Dalam surat itu, aku menuliskan semua harapanku untuk kita. Pada saat itu tampaknya itu ide yang bagus, karena mungkin aku ingin mencapai semuanya bersama kamu. Hari kita bisa menjadi superman dan supergirl yang menyelamatkan dunia bersama-sama. Tapi dunia selalu berputar seenaknya sendiri, membuatku mengutuk sekaligus tersenyum, karena ada hari kita kembali menjadi Orpheus dan Eurydice. Hari-hari itu membuatku lupa pada surat itu. Surat cinta, yang seharusnya membuatmu jadi sahabatku, dan aku menjadi sahabatmu.

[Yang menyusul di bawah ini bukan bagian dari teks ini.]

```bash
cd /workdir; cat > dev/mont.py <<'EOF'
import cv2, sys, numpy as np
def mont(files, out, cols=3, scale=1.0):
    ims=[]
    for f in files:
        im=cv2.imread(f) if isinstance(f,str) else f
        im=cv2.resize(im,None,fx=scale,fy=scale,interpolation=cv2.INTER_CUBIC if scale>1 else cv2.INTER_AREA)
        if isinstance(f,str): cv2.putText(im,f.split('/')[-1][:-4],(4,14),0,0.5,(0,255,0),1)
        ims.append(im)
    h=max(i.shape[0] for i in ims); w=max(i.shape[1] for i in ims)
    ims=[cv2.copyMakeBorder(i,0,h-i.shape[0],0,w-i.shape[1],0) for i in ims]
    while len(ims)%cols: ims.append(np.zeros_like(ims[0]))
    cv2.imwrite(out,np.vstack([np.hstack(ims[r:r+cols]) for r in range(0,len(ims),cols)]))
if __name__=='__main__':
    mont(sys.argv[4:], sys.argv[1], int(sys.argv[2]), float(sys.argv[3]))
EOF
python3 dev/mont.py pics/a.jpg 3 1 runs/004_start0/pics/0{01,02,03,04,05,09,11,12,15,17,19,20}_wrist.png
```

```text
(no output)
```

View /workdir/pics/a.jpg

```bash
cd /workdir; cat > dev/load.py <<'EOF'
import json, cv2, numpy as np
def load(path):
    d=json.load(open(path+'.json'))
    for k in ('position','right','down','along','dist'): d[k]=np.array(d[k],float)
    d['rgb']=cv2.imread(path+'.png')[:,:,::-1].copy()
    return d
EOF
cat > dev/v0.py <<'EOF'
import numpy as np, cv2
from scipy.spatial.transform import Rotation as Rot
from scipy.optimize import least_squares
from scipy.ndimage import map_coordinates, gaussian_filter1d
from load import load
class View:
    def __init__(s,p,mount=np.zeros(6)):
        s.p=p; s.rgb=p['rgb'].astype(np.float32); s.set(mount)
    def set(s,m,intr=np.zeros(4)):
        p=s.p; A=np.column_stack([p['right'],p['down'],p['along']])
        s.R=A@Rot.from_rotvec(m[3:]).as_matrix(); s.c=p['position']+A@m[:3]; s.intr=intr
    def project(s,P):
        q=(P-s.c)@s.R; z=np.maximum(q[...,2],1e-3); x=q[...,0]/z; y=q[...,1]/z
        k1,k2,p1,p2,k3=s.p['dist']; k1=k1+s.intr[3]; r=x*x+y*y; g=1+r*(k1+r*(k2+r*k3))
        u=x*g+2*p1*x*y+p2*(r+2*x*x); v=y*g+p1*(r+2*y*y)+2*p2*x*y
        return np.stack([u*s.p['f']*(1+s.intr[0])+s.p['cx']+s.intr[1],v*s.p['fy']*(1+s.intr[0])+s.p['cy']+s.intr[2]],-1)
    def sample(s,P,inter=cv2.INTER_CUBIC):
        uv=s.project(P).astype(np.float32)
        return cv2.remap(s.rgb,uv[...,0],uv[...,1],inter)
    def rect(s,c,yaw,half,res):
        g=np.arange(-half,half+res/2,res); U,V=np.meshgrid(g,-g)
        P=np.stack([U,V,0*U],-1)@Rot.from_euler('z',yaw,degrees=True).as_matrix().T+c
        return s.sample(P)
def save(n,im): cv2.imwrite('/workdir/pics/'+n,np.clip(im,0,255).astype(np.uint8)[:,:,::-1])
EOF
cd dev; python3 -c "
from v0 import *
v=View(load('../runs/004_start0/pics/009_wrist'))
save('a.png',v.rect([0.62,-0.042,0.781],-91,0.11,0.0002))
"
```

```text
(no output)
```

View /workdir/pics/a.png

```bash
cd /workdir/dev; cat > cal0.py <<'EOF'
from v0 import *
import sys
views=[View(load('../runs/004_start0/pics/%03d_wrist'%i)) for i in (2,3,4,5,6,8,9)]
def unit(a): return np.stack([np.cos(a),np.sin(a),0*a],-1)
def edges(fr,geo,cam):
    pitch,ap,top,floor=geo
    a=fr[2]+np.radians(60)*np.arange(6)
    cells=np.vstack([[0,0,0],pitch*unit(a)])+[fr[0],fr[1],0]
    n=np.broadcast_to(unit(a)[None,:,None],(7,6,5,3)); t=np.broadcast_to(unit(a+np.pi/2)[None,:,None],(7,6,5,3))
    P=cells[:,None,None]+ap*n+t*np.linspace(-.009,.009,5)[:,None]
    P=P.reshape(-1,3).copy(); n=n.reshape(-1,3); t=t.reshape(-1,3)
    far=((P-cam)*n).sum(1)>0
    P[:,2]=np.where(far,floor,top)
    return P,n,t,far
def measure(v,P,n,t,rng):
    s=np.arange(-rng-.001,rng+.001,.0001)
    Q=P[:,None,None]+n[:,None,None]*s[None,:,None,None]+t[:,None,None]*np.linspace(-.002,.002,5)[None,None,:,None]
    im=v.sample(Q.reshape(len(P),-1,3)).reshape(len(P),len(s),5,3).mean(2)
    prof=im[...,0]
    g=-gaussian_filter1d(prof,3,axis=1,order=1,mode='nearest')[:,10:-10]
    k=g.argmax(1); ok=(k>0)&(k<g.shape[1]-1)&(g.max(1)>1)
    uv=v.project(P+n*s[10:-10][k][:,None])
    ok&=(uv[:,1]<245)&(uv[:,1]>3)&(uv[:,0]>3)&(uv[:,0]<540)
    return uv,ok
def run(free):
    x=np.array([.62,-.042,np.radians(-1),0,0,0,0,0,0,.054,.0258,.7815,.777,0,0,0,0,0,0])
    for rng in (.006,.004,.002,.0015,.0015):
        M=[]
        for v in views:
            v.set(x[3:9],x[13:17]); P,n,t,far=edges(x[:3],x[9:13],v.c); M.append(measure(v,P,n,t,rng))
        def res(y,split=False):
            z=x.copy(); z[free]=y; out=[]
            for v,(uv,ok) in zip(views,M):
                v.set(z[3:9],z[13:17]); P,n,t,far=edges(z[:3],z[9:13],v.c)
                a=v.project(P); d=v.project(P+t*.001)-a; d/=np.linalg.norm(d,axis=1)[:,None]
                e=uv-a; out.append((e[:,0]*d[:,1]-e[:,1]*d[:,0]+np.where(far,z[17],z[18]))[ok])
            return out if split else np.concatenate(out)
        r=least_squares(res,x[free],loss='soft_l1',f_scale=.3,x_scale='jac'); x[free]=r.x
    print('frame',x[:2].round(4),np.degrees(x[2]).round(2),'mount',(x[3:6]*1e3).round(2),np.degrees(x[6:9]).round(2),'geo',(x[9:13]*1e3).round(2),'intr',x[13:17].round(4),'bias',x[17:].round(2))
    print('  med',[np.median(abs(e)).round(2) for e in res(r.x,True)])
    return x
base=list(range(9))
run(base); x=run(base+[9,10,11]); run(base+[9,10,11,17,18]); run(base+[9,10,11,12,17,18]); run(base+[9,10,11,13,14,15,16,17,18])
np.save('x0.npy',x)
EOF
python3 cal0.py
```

Semuanya menjadi abu, mungkin kamu sudah membakarnya (atau lebih mudah lagi, membuangnya ke tempat sampah di dapur). Merah menjadi hitam, dan seperti biasa kamu enggan menoleh ke belakang. Meskipun kebanyakan salahku dan kata-kataku yang lancang, tapi aku hanya berharap kamu mau membantuku mengumpulkan puing. Since you're supposed to be my friend, my bestfriend even.

188

Waktu kelas 4 SD, saya pernah berharap suatu pagi, sebelum saya berangkat sekolah, akan ada burung hantu yang datang untuk mengantarkan surat dari sekolah jauh di benua seberang. Tapi tentu saja surat itu tidak pernah datang. Mungkin itu sebabnya saya berhenti percaya pada keajaiban.

187

Ia bukannya takut pada kematian, hanya takut dilupa.
Itu sebabnya ia mengukir inisialnya di awan
dan menuliskan namanya dengan cahaya senja.
Setidaknya selama matahari masih di langit,
ia juga masih ada.

186

Nona, mungkin kamu seharusnya membuat boneka voodoo daripada mengutuk seharian. Karena kami yang mendengarnya tak bisa sihir, dan kata hanyalah deretan huruf kalau tidak disampaikan pada orang yang benar. Harusnya kamu yang paling tahu betapa kecilnya arti dari kata, bukankah kamu yang terus mengeluh? Kamu tak pernah menganggap serius pengetahuan umum itu, padahal orang sering bilang kalau kaum mereka memang gemar mengatakan hal yang tidak benar.

185

Saya pikir sebaiknya memang kita punya kendali atas seluruh kepala kita, sehingga kita bisa memilih apa yang ingin kita ingat dan apa yang ingin kita lupa. Tidak semua orang ingin detail kehidupannya terekam, saya kira. Alangkah baiknya kalau kita bisa menyisakan momentum yang baik saja, mungkin saat ketika kita begitu dalam cinta hingga kita masih merindukan satu sama lain meskipun kita berdiri berhadapan. Sementara malam-malam yang kita habiskan dalam kesendirian, menangisi takdir dan bertanya kenapa, seandainya kita bisa lupa saja...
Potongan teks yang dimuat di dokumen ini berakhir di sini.